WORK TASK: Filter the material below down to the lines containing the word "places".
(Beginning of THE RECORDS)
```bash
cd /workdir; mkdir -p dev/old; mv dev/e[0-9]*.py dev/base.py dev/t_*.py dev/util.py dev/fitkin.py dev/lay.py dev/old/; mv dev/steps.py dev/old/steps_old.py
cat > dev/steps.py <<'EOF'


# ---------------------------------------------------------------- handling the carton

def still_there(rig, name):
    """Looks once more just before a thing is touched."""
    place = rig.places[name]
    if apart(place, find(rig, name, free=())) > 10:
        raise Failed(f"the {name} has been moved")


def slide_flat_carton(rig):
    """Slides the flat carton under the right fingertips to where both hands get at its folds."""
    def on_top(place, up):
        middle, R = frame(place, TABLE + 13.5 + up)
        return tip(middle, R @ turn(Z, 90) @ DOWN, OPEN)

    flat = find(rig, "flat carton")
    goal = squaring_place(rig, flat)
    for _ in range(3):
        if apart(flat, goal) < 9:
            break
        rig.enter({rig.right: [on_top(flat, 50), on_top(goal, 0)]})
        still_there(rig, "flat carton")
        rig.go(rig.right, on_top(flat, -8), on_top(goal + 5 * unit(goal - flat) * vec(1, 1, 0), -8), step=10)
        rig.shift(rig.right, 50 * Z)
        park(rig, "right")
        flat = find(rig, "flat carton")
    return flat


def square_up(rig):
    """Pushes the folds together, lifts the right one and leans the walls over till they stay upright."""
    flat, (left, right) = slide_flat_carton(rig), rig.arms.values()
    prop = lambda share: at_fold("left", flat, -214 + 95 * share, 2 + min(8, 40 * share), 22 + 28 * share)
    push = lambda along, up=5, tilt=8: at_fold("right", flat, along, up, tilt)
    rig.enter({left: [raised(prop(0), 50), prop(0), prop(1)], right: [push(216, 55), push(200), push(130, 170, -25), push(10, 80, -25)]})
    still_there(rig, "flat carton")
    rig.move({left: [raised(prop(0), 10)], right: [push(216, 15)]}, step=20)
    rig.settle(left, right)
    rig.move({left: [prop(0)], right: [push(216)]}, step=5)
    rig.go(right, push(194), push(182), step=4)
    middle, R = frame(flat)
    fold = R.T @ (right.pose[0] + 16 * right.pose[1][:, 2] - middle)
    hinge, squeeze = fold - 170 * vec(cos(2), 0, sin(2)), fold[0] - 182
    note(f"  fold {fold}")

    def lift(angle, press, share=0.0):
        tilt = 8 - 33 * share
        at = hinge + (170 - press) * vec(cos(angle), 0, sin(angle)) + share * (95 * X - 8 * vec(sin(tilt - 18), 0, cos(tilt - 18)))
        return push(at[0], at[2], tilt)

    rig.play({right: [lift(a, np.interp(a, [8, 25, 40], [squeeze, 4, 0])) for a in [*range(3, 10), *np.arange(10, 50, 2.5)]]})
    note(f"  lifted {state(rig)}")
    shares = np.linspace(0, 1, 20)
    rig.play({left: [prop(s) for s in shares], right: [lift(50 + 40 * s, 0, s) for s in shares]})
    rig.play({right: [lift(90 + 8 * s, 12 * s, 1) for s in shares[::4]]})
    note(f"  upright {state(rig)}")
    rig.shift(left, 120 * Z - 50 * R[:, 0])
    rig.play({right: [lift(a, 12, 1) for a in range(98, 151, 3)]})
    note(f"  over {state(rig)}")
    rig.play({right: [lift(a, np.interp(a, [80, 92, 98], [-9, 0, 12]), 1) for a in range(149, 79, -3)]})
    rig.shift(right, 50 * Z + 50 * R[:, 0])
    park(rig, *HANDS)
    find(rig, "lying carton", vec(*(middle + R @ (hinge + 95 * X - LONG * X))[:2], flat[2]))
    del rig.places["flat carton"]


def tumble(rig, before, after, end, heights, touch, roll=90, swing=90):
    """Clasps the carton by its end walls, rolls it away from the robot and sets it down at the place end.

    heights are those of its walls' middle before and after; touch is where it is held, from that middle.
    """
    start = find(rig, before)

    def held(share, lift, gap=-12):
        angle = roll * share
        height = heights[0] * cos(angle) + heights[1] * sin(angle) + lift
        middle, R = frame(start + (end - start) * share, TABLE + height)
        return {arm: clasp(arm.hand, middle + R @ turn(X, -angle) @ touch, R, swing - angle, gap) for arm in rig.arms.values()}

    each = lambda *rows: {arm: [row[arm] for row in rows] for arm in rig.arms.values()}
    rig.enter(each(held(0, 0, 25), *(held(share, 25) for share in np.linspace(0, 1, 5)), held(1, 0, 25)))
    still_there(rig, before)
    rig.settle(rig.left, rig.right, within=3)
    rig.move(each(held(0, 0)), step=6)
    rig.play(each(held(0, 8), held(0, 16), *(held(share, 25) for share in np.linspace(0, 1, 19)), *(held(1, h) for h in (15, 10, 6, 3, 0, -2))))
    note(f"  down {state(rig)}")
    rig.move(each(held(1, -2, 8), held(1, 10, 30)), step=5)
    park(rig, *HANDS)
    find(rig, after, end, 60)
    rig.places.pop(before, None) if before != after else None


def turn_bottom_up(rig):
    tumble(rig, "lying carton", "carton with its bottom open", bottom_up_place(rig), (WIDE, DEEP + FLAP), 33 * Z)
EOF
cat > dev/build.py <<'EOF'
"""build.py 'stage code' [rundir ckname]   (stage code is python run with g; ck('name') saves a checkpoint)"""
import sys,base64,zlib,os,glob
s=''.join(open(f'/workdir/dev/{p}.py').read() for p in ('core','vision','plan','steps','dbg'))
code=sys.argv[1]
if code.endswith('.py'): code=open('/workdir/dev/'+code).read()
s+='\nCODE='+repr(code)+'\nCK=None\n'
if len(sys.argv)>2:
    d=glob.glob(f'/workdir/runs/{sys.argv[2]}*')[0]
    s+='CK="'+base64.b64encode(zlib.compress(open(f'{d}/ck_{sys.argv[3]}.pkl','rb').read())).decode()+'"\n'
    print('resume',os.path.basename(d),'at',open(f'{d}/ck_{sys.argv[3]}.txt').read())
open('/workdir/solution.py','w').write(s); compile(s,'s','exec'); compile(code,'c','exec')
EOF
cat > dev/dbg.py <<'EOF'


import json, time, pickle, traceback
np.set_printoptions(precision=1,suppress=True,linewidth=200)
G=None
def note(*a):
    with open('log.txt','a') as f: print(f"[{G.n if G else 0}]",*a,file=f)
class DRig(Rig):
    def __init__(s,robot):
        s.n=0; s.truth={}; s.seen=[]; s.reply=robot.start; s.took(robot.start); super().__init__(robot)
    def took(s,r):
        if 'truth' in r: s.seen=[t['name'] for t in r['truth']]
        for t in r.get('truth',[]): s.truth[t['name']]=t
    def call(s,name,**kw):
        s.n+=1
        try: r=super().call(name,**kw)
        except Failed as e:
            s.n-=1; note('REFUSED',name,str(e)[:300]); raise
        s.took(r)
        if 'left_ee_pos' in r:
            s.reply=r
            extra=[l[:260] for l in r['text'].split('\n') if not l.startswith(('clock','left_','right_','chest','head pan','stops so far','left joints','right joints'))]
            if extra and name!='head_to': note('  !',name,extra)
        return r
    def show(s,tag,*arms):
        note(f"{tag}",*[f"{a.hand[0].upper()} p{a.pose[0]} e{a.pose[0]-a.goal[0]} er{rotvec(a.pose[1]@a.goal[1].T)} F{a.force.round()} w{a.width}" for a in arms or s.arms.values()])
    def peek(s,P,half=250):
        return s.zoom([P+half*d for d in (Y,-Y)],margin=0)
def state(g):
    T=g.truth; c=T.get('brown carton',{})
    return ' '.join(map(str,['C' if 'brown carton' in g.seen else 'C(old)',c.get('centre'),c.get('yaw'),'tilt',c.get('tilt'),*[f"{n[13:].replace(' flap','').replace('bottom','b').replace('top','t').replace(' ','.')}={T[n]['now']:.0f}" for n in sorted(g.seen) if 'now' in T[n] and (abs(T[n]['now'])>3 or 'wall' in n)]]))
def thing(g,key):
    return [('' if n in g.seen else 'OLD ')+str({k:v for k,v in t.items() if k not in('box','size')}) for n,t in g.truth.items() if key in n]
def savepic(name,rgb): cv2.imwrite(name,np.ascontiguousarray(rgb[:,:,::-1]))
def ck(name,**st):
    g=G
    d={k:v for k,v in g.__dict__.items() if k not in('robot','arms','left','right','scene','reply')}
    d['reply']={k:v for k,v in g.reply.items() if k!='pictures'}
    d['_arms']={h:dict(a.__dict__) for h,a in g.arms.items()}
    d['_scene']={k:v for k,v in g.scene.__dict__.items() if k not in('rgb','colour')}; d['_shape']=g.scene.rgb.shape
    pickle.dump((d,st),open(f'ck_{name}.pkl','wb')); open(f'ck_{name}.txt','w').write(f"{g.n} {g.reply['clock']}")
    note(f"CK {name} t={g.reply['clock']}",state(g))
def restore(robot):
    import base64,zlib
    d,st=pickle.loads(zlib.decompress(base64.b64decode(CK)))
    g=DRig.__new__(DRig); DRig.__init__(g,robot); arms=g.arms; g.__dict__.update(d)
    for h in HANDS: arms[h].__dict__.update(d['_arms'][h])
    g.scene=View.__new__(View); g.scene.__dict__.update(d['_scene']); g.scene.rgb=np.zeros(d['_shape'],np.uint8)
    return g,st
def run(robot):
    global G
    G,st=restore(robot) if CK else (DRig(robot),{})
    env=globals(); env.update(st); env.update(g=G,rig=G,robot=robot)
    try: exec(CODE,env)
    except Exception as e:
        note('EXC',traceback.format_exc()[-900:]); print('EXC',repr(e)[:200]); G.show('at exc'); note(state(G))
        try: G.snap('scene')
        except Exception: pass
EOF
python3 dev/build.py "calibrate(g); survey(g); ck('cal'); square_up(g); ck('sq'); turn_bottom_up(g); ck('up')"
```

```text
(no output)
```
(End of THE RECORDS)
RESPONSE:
    place = rig.places[name]
    del rig.places["flat carton"]
    rig.places.pop(before, None) if before != after else None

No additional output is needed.